A second obstacle to the prospective grain farmer in the Salinas
Valley was the lack of rail transportation for market access. The need
for local consumption was very small, and after 1866 most products
were shipped out of the area from Moss Landing at the mouth of the
Salinas Valley via the Pacific Coast Steamship Company. An attempt was
made to barge grain down the Salinas River during the same period of
time, but this did not prove feasible. The extension of the Southern
Pacific Railroad southward from San Francisco was an important factor
in the development of the upper and middle Salinas Valley. The line
reached San Jose in 1864, Gilroy in 1869, Pajaro in 1871, Salinas in
1872, and Soledad in 1873. It went no further until 1886, and farmers
in the San Antonio and Jolon Valleys in southern Monterey County
hauled grain by wagon to Soledad or San Miguel to reach a market. The
short narrow gauge line between Monterey and Salinas (the Monterey &
Salinas Valley Railroad) provided access to shipping during 1874. As
it had done elsewhere when competition appeared, Southern Pacific
lowered its rates and bought out the foundering short line. Moss
Landing continued to hold its importance as a grain shipping center
even after Southern Pacific had penetrated the heart of the wheat
growing country, mostly because of an independent farmer reaction to
the monopolistic policies of the railroad company.

An important feature in the expansion of grain acreage was the
development of machinery that made possible the cultivation of large
acreages with a minimum of labor. California offered physical
conditions particularly suited to the use of such machinery, and labor
for traditional methods was scarce. Hand reaping was replaced by
horse-drawn harvesters built by McCormick, Manny, and others by 1859.
Advertisers bragged that the new harvester could enter a field of
grain in the morning and by nightfall 25 acres would have been mowed,
thrashed, cleaned, and sacked. The header that came into use about
1860 was especially useful in the dry California climate. While first
the wire binder and later the twine binder were being perfected for
use in humid regions, the header became the usual harvesting machine
here. In 1880 the wheat harvest in California was accomplished chiefly
with twelve-foot headers, with six horses or mules to each header, and
one such header could cut 15 to 25 acres per day. Several improvements
were made in threshing machines during the 1850s and 1860s, and steam
power gradually replaced horse power in their operations during the
following two decades. In 1880 steam threshers that burned wheat straw
for fuel were in general use throughout California.

Barley had always been an important feed grain in California, to some
extent taking the place filled by corn in certain other regions.

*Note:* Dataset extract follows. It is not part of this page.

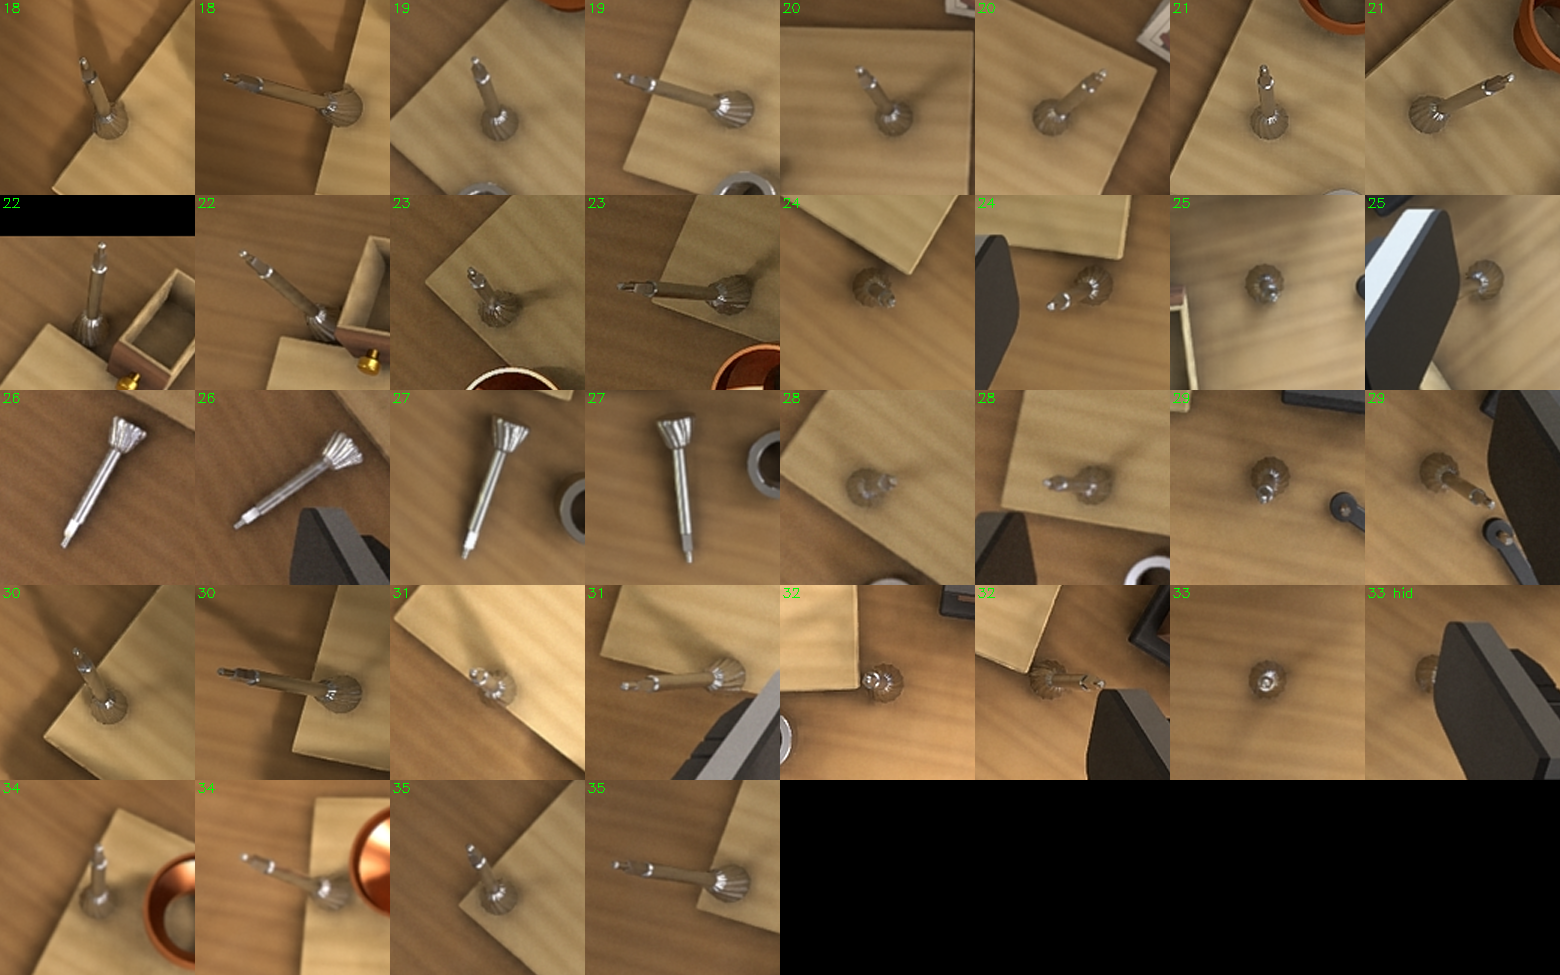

It
was important first for draft animals and later in meat production.
Since oxen, horses, and mules furnished most of the tractive power and
even much of the stationary power during the period under
consideration, the demand for feed for draft animals was considerable.
Since the markets for feed barley were near at hand and those for
wheat at a greater distance, transportation developments increased the
relative advantage of wheat production and allowed it to surpass
barley in volume. The exports of barley during this period were
relatively insignificant. Some barley was used within the county for
brewing, but little was shipped to other potential markets, as the
climate was not considered suitable for the production of brewing
barley.

During the 1880s, two flouring mills were in operation in the county.
One was constructed at Salinas in 1883, with a capacity of 35 barrels,
later remodeled to a capacity of 500 barrels a day. The second was
located at King City, and had a daily capacity of 150 barrels.